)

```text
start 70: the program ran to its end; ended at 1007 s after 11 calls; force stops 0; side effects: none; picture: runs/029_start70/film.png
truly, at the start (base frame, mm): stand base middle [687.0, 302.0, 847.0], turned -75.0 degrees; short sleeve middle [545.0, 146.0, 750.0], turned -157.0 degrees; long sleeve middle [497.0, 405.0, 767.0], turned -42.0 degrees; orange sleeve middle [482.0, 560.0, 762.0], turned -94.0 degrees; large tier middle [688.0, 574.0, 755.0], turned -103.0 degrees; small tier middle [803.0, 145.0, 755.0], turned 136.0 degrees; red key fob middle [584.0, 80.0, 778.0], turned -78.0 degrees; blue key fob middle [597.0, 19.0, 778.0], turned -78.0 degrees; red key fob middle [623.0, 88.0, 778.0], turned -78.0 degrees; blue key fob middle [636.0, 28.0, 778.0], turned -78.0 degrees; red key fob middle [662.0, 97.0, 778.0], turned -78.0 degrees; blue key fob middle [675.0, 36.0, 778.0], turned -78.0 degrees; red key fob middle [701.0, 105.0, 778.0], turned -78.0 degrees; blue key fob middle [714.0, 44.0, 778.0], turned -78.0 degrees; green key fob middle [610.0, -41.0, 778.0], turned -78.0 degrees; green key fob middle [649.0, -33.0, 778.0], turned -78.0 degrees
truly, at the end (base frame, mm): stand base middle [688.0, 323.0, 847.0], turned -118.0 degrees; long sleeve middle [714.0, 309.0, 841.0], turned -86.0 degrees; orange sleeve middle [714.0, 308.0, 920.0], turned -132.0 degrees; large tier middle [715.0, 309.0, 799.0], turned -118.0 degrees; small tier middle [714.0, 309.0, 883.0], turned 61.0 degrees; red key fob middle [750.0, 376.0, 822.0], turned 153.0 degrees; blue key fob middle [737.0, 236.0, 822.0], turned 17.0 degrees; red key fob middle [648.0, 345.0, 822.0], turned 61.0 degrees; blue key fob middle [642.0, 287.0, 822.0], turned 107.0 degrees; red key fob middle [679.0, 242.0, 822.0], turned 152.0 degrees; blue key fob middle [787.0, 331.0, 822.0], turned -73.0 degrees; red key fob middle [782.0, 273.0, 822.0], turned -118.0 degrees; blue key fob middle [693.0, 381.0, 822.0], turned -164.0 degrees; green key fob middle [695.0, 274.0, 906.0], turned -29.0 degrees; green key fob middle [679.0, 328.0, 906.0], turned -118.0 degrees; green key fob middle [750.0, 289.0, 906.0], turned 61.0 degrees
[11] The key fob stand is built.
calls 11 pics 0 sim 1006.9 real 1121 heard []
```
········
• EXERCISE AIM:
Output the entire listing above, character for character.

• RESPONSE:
)

```text
start 70: the program ran to its end; ended at 1007 s after 11 calls; force stops 0; side effects: none; picture: runs/029_start70/film.png
truly, at the start (base frame, mm): stand base middle [687.0, 302.0, 847.0], turned -75.0 degrees; short sleeve middle [545.0, 146.0, 750.0], turned -157.0 degrees; long sleeve middle [497.0, 405.0, 767.0], turned -42.0 degrees; orange sleeve middle [482.0, 560.0, 762.0], turned -94.0 degrees; large tier middle [688.0, 574.0, 755.0], turned -103.0 degrees; small tier middle [803.0, 145.0, 755.0], turned 136.0 degrees; red key fob middle [584.0, 80.0, 778.0], turned -78.0 degrees; blue key fob middle [597.0, 19.0, 778.0], turned -78.0 degrees; red key fob middle [623.0, 88.0, 778.0], turned -78.0 degrees; blue key fob middle [636.0, 28.0, 778.0], turned -78.0 degrees; red key fob middle [662.0, 97.0, 778.0], turned -78.0 degrees; blue key fob middle [675.0, 36.0, 778.0], turned -78.0 degrees; red key fob middle [701.0, 105.0, 778.0], turned -78.0 degrees; blue key fob middle [714.0, 44.0, 778.0], turned -78.0 degrees; green key fob middle [610.0, -41.0, 778.0], turned -78.0 degrees; green key fob middle [649.0, -33.0, 778.0], turned -78.0 degrees
truly, at the end (base frame, mm): stand base middle [688.0, 323.0, 847.0], turned -118.0 degrees; long sleeve middle [714.0, 309.0, 841.0], turned -86.0 degrees; orange sleeve middle [714.0, 308.0, 920.0], turned -132.0 degrees; large tier middle [715.0, 309.0, 799.0], turned -118.0 degrees; small tier middle [714.0, 309.0, 883.0], turned 61.0 degrees; red key fob middle [750.0, 376.0, 822.0], turned 153.0 degrees; blue key fob middle [737.0, 236.0, 822.0], turned 17.0 degrees; red key fob middle [648.0, 345.0, 822.0], turned 61.0 degrees; blue key fob middle [642.0, 287.0, 822.0], turned 107.0 degrees; red key fob middle [679.0, 242.0, 822.0], turned 152.0 degrees; blue key fob middle [787.0, 331.0, 822.0], turned -73.0 degrees; red key fob middle [782.0, 273.0, 822.0], turned -118.0 degrees; blue key fob middle [693.0, 381.0, 822.0], turned -164.0 degrees; green key fob middle [695.0, 274.0, 906.0], turned -29.0 degrees; green key fob middle [679.0, 328.0, 906.0], turned -118.0 degrees; green key fob middle [750.0, 289.0, 906.0], turned 61.0 degrees
[11] The key fob stand is built.
calls 11 pics 0 sim 1006.9 real 1121 heard []
```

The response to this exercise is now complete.